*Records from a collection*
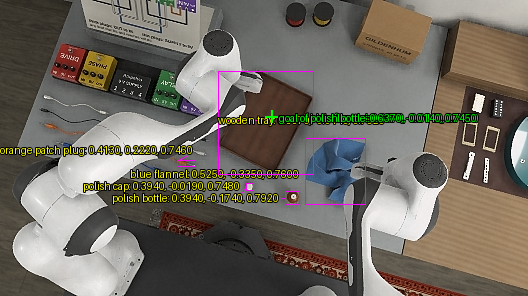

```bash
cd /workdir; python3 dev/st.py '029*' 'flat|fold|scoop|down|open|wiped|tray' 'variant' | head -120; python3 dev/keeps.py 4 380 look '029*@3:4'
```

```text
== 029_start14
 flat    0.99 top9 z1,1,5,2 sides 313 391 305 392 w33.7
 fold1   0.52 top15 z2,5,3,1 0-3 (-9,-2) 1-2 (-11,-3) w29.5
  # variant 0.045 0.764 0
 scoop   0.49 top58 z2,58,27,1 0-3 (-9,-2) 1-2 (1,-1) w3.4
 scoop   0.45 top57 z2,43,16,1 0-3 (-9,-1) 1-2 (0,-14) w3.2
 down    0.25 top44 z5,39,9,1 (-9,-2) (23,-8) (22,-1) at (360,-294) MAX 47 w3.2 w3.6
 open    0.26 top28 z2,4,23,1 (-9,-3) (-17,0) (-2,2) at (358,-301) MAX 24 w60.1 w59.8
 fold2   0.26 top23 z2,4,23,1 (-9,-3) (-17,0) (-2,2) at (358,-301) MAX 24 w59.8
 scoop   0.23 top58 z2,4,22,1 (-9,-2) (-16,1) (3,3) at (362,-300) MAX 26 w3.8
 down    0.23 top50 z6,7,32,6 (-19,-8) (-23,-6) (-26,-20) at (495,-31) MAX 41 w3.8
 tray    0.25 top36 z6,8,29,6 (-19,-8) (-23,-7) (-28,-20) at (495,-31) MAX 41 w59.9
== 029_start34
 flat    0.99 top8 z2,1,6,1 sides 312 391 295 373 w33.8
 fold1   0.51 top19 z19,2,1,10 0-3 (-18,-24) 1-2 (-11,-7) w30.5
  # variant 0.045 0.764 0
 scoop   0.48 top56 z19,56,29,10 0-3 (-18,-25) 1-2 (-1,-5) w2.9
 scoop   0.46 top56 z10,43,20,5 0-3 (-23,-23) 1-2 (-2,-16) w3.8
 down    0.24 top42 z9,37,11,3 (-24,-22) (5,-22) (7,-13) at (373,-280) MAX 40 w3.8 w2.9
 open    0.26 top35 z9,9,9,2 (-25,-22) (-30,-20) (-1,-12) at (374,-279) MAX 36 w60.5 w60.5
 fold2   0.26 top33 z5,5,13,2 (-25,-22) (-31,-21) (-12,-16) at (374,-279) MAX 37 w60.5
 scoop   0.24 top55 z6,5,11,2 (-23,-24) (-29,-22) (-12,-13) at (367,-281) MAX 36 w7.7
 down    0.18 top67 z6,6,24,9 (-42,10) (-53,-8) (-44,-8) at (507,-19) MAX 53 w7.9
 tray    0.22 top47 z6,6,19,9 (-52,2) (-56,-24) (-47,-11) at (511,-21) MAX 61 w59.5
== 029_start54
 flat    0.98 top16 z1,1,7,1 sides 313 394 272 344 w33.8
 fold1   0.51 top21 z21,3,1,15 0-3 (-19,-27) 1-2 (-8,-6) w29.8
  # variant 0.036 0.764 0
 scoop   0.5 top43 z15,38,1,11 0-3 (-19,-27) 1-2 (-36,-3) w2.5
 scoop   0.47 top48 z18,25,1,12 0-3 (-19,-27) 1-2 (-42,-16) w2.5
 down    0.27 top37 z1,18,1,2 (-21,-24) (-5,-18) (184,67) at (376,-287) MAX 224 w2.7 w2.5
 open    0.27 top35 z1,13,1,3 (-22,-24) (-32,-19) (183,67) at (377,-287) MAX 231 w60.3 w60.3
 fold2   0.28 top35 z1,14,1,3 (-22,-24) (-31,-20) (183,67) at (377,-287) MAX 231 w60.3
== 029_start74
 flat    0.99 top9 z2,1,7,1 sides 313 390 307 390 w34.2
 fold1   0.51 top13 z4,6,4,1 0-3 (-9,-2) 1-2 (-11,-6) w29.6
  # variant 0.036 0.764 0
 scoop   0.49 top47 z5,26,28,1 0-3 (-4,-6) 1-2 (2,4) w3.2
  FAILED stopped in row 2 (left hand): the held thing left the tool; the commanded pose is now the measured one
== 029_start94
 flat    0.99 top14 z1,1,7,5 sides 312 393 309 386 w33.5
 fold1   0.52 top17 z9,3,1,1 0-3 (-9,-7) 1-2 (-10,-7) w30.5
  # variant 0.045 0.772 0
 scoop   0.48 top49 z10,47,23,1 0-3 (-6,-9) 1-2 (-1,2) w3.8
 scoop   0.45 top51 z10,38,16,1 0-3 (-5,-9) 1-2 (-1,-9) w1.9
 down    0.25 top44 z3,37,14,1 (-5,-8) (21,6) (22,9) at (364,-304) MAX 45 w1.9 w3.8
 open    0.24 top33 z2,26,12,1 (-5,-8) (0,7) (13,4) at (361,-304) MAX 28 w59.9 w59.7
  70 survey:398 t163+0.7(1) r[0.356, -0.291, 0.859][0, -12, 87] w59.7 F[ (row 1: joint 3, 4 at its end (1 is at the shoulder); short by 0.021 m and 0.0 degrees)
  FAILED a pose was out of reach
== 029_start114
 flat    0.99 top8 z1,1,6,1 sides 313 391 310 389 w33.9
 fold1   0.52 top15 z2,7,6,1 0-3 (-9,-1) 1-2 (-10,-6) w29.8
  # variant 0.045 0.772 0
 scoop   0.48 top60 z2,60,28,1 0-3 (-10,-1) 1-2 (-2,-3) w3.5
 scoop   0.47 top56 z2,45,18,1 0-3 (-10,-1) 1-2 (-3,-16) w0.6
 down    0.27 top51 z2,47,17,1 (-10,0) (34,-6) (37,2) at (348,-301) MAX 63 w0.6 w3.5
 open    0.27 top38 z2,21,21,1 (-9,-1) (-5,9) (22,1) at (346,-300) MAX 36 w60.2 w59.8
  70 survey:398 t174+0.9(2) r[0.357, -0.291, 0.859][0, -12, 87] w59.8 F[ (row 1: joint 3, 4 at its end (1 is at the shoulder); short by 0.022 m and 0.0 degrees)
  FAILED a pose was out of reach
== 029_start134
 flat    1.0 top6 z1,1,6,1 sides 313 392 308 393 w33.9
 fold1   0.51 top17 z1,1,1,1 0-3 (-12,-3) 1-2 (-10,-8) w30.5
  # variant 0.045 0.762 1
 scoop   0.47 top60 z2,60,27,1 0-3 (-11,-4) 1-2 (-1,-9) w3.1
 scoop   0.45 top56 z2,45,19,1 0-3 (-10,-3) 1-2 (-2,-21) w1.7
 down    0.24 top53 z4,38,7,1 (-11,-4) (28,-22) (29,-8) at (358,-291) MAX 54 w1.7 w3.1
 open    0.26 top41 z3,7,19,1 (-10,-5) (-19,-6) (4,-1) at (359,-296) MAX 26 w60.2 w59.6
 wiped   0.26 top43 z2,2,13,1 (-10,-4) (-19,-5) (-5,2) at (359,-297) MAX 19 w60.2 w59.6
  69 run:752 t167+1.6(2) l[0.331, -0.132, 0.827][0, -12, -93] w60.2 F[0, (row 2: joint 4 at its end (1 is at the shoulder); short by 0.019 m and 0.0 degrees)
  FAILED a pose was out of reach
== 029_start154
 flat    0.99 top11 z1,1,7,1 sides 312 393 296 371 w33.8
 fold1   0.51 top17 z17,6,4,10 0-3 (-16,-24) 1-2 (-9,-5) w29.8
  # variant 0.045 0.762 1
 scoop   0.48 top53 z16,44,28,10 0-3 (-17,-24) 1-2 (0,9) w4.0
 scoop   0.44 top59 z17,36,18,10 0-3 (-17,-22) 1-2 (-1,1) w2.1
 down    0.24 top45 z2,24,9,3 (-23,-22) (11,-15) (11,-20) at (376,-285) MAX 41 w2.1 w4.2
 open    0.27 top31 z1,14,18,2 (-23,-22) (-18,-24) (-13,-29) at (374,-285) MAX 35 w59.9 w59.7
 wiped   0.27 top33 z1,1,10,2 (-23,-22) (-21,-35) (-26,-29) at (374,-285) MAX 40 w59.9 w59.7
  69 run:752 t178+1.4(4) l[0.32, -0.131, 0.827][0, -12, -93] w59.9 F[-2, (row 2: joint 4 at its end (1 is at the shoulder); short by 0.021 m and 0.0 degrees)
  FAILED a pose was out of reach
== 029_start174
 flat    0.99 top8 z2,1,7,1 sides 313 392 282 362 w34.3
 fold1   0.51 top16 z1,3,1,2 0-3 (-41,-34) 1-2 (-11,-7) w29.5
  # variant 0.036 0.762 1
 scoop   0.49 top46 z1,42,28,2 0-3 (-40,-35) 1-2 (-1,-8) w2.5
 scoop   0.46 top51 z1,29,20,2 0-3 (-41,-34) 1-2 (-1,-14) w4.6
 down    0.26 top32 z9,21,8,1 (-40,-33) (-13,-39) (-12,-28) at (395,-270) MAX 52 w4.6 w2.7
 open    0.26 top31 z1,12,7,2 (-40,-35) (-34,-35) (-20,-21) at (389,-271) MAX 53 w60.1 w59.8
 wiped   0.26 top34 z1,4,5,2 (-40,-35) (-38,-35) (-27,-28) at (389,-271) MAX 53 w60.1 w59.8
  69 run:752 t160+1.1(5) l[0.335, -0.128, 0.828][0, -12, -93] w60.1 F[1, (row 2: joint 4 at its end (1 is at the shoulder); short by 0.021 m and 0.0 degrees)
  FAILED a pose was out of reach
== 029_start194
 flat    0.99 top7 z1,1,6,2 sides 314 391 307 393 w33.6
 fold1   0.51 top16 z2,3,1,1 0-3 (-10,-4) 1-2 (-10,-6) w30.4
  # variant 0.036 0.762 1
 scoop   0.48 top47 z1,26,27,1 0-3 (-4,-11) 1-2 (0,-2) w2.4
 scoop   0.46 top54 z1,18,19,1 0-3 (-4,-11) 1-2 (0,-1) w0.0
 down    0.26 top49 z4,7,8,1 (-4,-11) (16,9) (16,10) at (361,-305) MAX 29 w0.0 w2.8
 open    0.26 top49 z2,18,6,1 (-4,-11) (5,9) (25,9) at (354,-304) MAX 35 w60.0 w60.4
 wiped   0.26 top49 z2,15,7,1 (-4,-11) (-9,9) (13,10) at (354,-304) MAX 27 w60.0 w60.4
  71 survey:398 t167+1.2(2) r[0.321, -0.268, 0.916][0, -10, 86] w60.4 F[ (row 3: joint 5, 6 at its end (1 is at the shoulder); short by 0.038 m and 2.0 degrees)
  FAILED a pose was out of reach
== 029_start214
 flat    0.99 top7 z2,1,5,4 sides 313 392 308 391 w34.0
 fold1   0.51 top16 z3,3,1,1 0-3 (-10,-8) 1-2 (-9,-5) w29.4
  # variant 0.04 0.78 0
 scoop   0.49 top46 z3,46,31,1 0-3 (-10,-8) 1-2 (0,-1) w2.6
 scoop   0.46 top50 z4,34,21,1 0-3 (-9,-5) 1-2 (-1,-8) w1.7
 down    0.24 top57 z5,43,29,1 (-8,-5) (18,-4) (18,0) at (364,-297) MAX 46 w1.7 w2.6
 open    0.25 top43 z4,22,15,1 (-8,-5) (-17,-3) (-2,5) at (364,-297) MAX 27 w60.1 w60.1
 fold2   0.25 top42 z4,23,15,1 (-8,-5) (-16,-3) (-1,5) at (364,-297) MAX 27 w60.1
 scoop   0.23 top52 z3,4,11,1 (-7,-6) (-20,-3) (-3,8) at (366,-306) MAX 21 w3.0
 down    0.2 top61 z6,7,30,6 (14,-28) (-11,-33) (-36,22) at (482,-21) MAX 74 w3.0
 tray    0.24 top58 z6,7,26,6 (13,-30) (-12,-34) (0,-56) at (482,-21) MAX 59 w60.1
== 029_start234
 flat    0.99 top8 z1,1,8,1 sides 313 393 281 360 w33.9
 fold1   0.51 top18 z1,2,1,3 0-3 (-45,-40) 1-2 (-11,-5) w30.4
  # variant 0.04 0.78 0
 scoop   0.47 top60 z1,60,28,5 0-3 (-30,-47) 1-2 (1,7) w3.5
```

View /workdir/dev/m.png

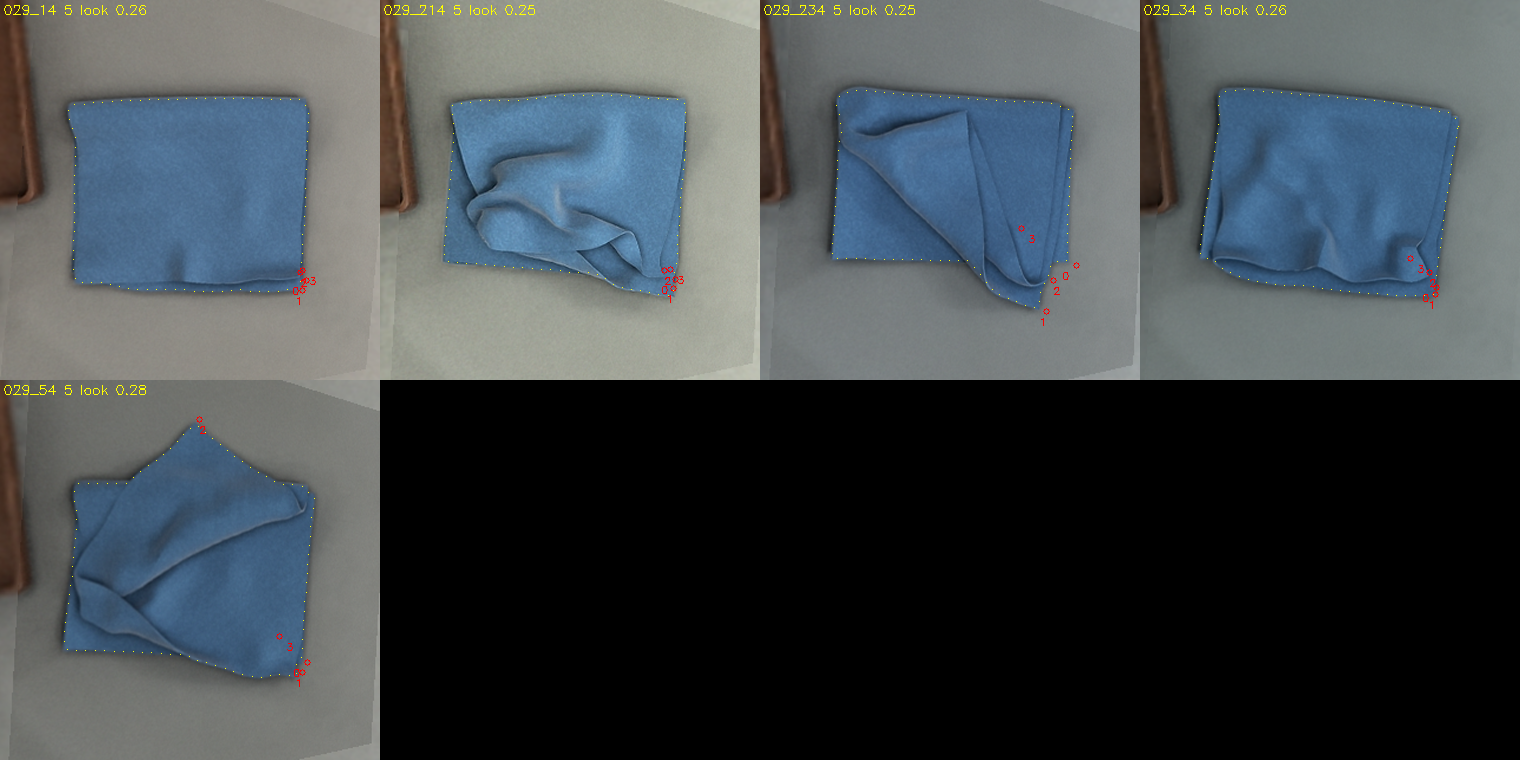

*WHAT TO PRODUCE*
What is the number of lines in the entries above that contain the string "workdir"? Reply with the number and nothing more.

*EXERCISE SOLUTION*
2